Texas Observer: Is la frontera in need of a border brujo to give it a limpia, a cleansing?

Luis Alberto Urrea: Absolutely. We need somebody, but I don’t know anyone who is powerful enough to do the job. The border is accumulating so much bad energy—from Juárez to the killing fields of Arizona. It’s heartless and becoming more relentless than when I was growing up as a kid.

TO: Do you attribute this to one side or both sides?

LAU: Both sides. When I was hanging out with the Border Patrol for The Devil’s Highway, they made it very clear to me that they felt there wouldn’t be [an immigration] problem if it weren’t for the United States giving work to people, drawing them north. They had a realistic political view of what they were doing. It surprised me. But I think if you live in that milieu day in and day out, you know what is going on. The Mexican authorities would tell me the same thing. And so would workers.
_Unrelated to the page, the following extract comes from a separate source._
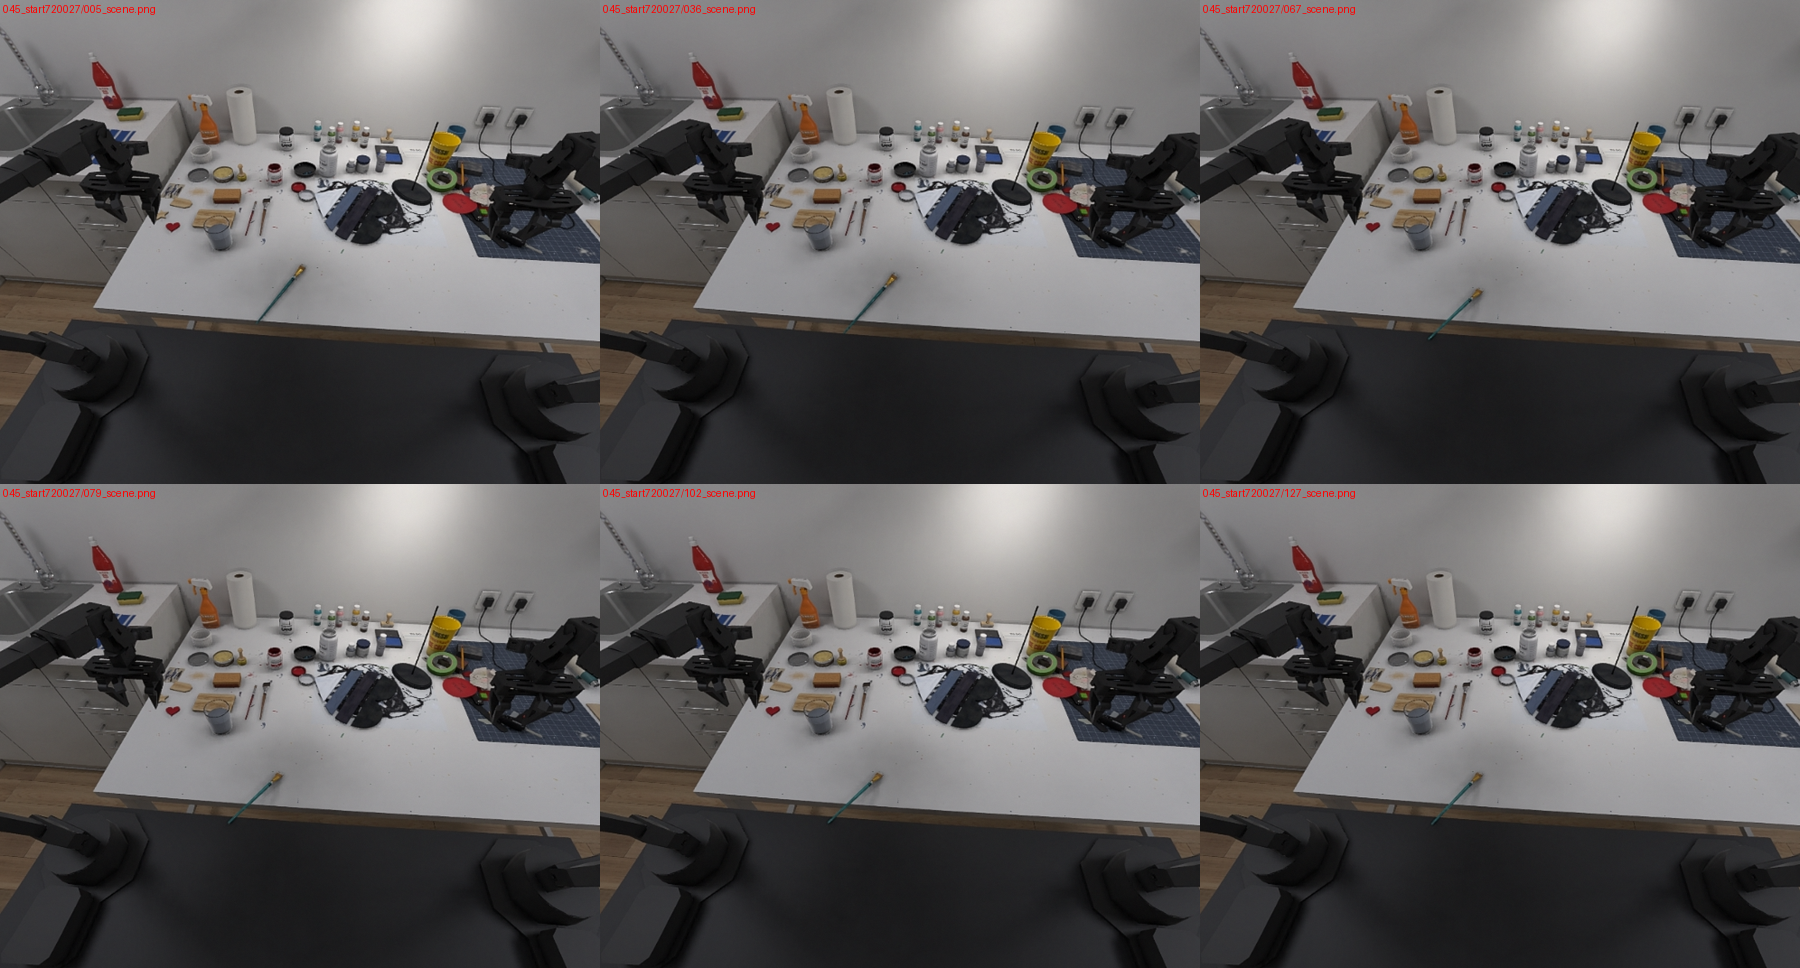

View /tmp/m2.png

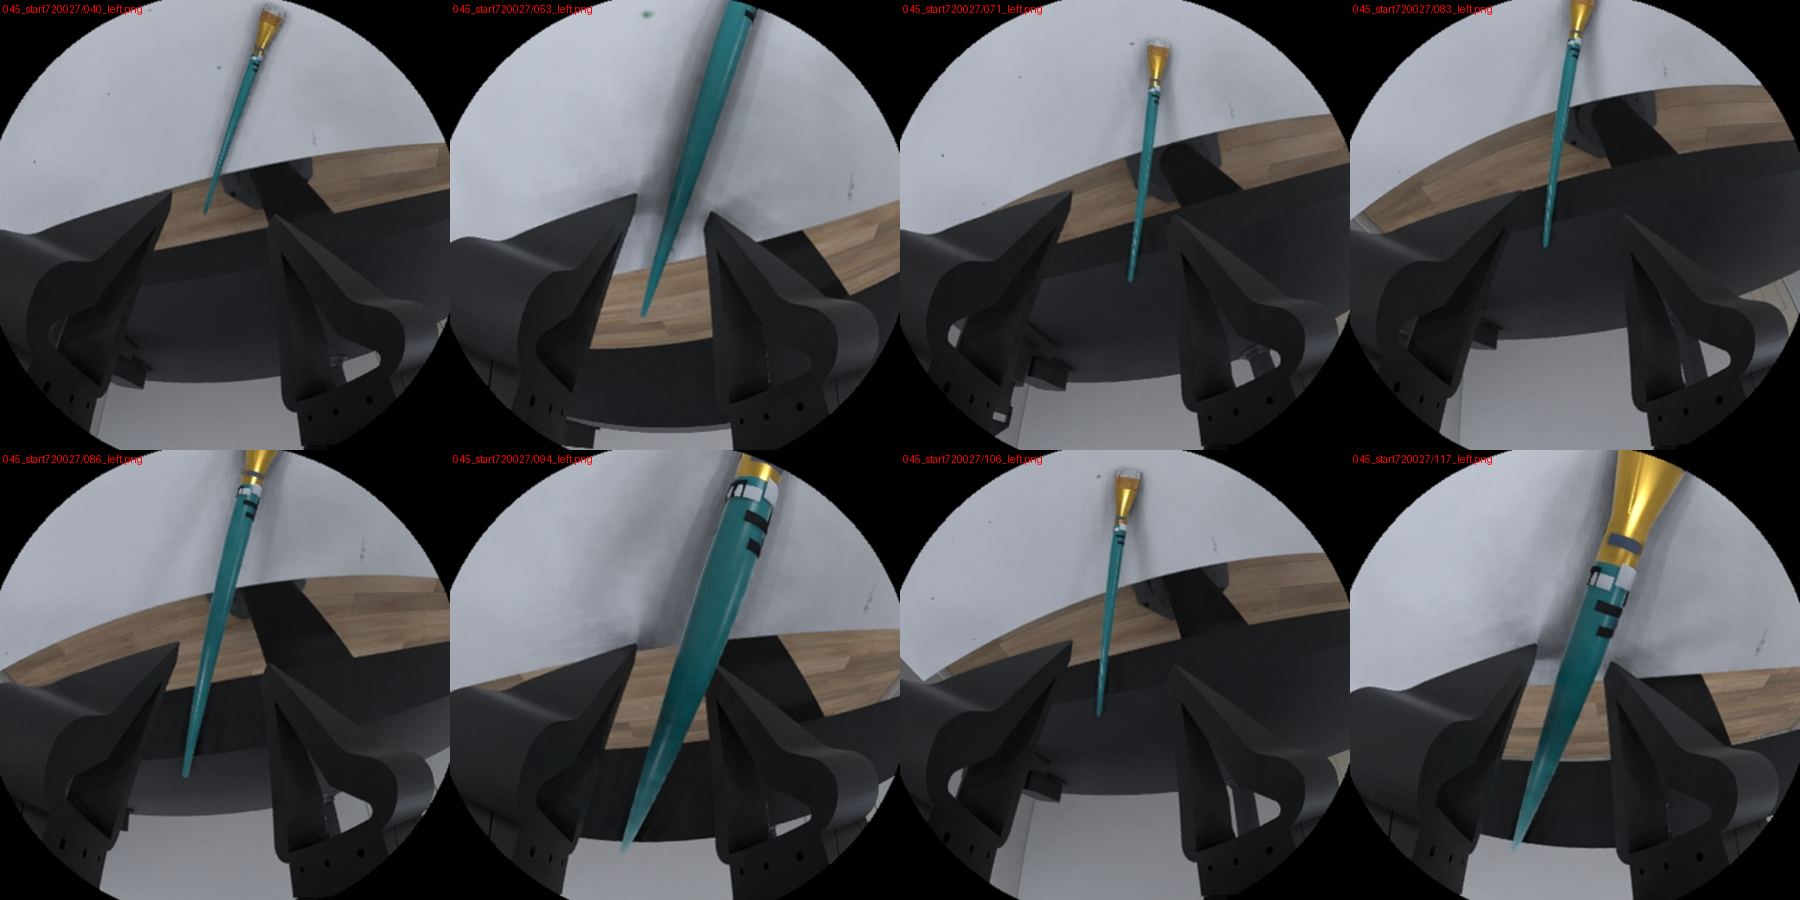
If there were work in Mexico, if there was some kind of justice, they wouldn’t come. They don’t want to leave home. But in the process of coming north, the victimization and predation happens.

TO: Carlos Fuentes recently asked what the United States would do with all the jobs it wouldn’t be able to fill it if closed its borders.

LAU: Well, the United States would be in trouble. Monetary figures speak loudly. The Center for Immigration Studies just released figures that “illegal workers” are putting $6.4 billion into Social Security that they will never collect. One of the deals with the devil that everybody at the government level has done is turn a blind eye and even encourage it. It’s one of the secret formulas that is keeping Social Security afloat.

The Hummingbird's Daughter

When I first heard those figures, I didn’t believe them. It was a Mexican politician who told me, “Do you know why we’re in the U.S.? We’re taking care of your retirees. We’re keeping Social Security afloat.” And I thought, this is propaganda, but then the numbers started coming out, and it turns out to be true.

TO: On the other side of the border, you have remittances sent to Mexico by these workers.

LAU: It’s $45 billion to all of Latin America and the Caribbean. But it is $17 billion just to Mexico. When I was in Sonora with some of the Mexican immigration cops, we were talking about this. And I asked, what is going to happen? And they said nothing is going to happen to stop this because this is the second-largest source of income to Mexico—petroleum, remittance money, and tourism.

And I asked, what about illegal drugs? And all of the cops looked at each other and started laughing. “Okay, this is the third largest source of income then. First, cocaine and marijuana, then petroleum, and then remittance money or tourism.” That’s the big secret no one wants to talk about—drug money. I think that what is happening on the level of evil on the border is that the narcotraficantes‘ pattern of criminality is also taking over the coyotes’ world.

Now, one thing that is hopeful about Mexicans sending money home is that they are now targeting that money to do social engineering that the Mexican government can’t or won’t do. So you’re seeing people with action groups in places like Chicago, where I live, who target their home regions and they are asking that the money be used for infrastructure. You see people—communities—putting in sidewalks, stoplights, rebuilding schools because the gobierno won’t do it. So they are using that money almost as homegrown foreign policy assistance.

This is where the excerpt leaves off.